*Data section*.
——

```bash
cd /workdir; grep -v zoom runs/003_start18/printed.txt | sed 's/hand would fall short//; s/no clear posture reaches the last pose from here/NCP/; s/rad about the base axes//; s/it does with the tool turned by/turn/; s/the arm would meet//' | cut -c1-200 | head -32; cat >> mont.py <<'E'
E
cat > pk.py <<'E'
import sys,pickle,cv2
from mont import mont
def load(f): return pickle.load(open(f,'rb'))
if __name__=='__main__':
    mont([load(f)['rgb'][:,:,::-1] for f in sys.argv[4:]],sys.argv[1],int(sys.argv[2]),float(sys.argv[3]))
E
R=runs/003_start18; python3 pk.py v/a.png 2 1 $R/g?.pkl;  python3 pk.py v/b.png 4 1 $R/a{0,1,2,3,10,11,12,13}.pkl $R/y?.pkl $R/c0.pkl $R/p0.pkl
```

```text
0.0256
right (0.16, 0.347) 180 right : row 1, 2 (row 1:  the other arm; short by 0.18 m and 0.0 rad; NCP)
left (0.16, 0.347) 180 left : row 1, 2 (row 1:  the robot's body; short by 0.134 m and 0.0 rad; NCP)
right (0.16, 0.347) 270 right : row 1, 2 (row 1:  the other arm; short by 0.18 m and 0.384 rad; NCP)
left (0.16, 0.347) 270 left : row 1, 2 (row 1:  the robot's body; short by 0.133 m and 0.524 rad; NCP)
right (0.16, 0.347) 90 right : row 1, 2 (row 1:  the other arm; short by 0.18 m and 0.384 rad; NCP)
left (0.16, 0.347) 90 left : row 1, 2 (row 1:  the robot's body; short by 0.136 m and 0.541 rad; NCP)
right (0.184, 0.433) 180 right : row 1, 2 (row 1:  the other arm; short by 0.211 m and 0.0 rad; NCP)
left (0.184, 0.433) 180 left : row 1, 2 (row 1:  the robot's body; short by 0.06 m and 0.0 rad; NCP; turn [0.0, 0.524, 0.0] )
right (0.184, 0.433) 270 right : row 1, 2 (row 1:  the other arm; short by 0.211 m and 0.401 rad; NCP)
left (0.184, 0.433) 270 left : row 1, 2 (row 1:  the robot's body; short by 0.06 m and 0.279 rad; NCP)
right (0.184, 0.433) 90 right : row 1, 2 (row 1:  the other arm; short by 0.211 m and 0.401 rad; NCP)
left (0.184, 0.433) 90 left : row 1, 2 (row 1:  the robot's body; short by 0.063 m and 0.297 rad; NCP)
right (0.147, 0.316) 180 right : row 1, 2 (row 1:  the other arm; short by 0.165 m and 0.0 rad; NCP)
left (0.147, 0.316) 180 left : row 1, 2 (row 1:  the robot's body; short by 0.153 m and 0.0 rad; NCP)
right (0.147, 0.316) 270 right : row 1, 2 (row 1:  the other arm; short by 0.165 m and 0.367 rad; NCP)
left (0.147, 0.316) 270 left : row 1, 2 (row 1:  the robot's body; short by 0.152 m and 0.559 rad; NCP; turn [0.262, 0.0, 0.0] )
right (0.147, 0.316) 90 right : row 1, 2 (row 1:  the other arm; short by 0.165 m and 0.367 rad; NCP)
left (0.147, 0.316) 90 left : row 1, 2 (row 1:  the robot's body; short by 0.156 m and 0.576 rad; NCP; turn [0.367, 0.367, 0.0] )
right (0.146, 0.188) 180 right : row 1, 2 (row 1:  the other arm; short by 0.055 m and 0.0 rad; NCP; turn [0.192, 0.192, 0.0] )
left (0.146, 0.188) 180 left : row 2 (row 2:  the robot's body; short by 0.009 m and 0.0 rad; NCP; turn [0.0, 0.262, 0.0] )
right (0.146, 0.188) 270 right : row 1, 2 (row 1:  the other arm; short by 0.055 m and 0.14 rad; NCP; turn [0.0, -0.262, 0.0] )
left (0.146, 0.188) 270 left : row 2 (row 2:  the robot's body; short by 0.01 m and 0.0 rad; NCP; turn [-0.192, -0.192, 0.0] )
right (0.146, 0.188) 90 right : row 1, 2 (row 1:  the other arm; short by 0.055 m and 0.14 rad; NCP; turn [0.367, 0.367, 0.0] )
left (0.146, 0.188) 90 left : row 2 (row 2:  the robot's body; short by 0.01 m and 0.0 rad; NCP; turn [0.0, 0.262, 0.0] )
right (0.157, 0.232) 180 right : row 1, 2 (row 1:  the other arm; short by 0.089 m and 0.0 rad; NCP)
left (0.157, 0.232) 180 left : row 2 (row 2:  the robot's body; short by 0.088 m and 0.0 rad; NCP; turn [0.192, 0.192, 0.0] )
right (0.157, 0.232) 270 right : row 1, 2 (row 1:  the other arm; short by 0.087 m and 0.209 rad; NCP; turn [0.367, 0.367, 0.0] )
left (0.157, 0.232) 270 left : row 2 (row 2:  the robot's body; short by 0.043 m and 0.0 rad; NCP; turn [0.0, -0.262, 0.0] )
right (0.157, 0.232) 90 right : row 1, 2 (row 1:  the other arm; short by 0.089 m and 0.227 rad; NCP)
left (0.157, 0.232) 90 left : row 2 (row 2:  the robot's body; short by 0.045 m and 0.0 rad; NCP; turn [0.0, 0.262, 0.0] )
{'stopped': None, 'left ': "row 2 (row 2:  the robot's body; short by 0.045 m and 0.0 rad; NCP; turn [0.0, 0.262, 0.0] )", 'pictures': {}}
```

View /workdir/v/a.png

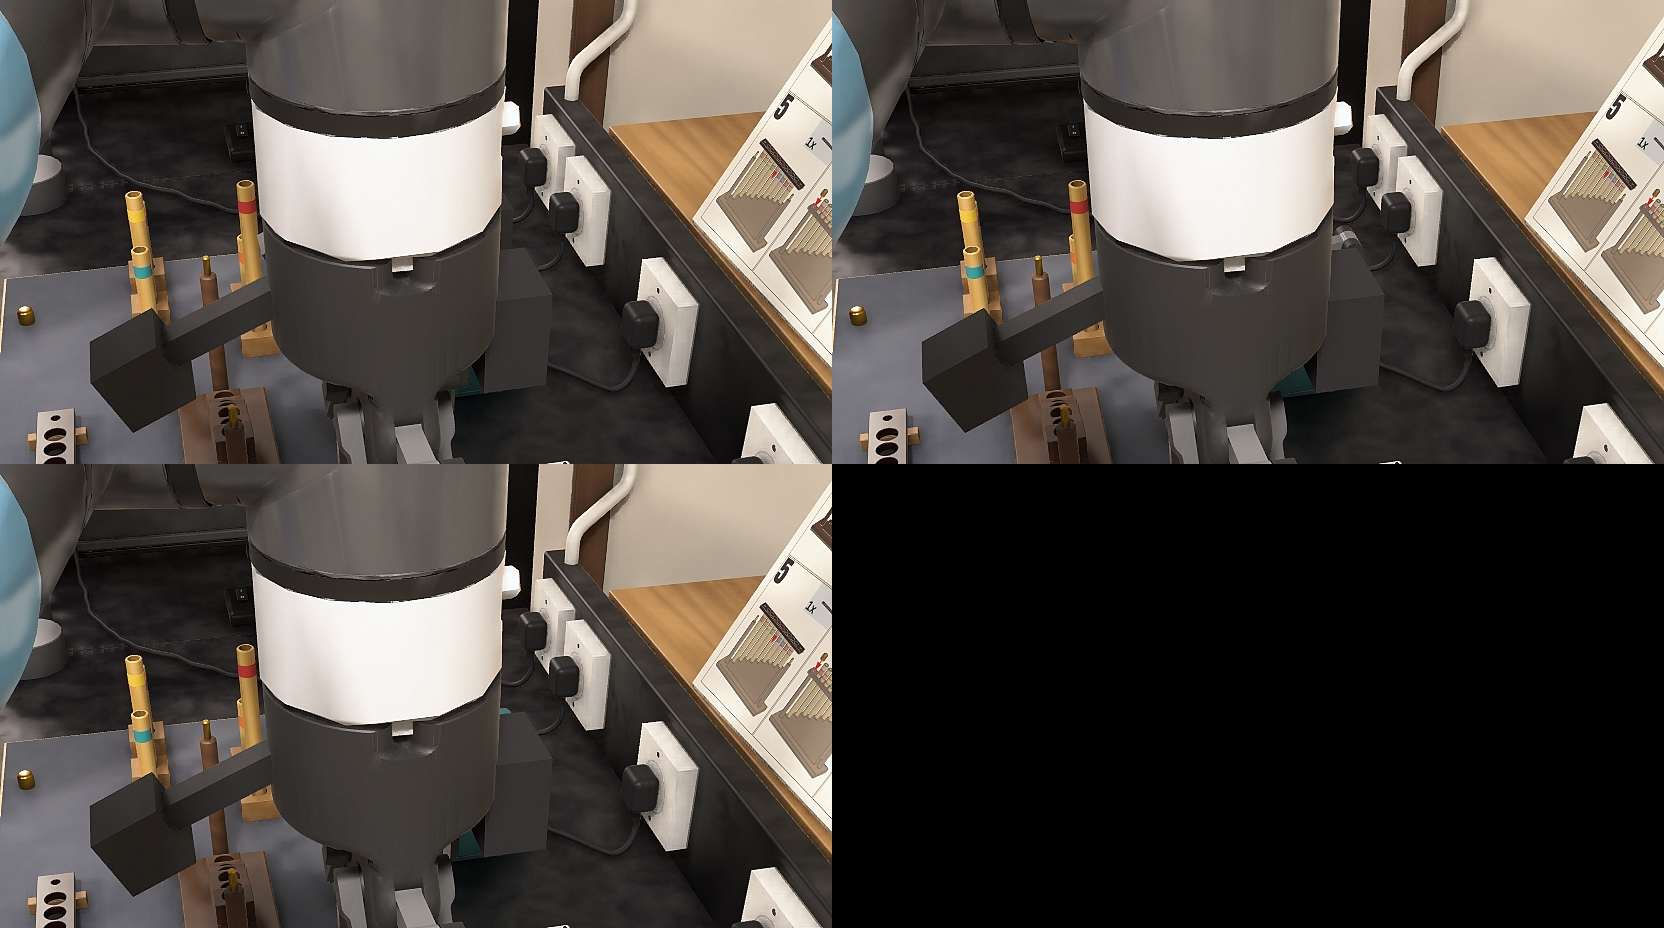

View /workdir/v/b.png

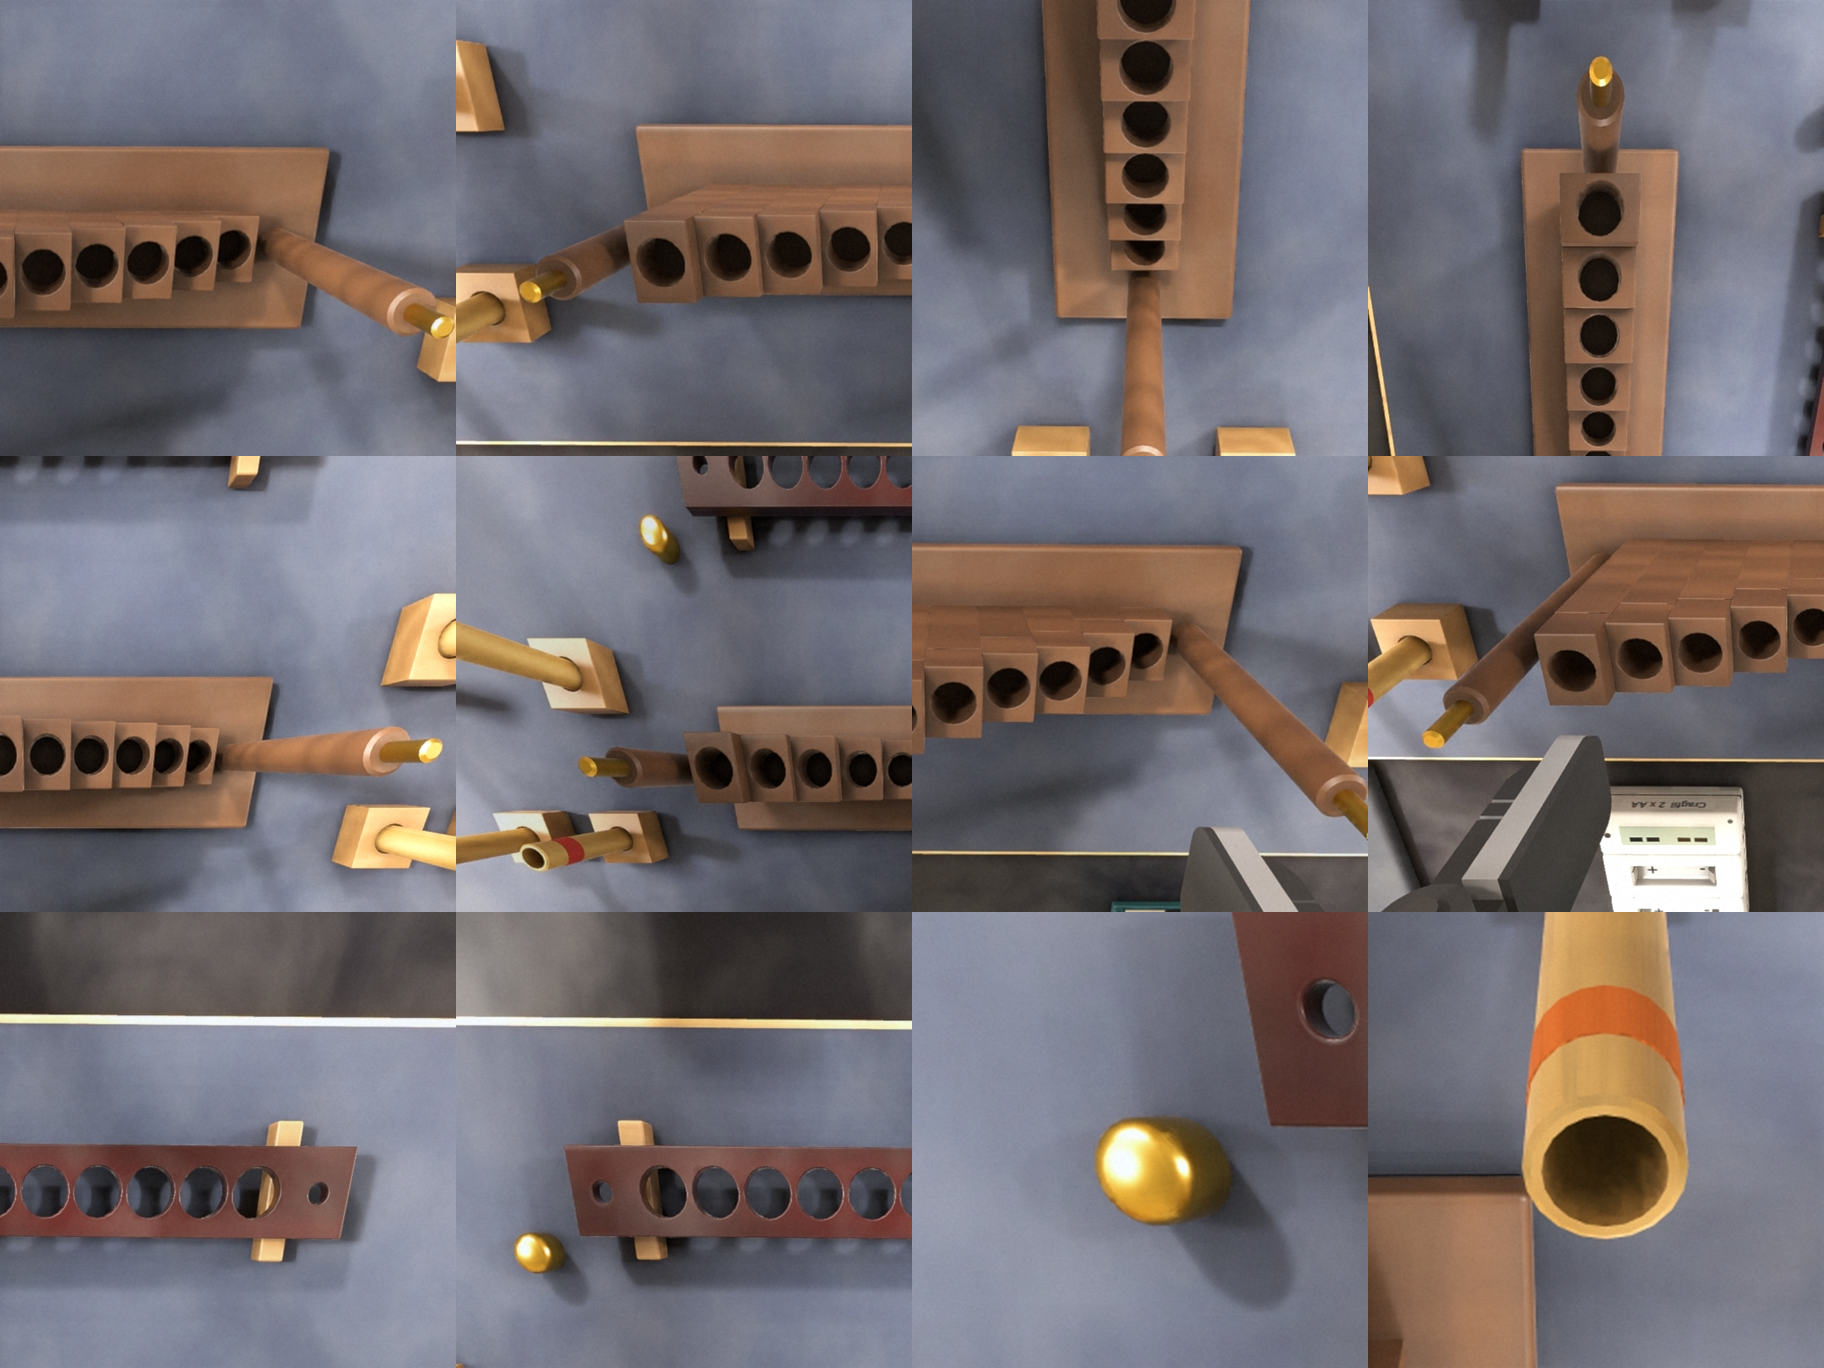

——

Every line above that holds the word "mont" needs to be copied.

cd /workdir; grep -v zoom runs/003_start18/printed.txt | sed 's/hand would fall short//; s/no clear posture reaches the last pose from here/NCP/; s/rad about the base axes//; s/it does with the tool turned by/turn/; s/the arm would meet//' | cut -c1-200 | head -32; cat >> mont.py <<'E'
from mont import mont
    mont([load(f)['rgb'][:,:,::-1] for f in sys.argv[4:]],sys.argv[1],int(sys.argv[2]),float(sys.argv[3]))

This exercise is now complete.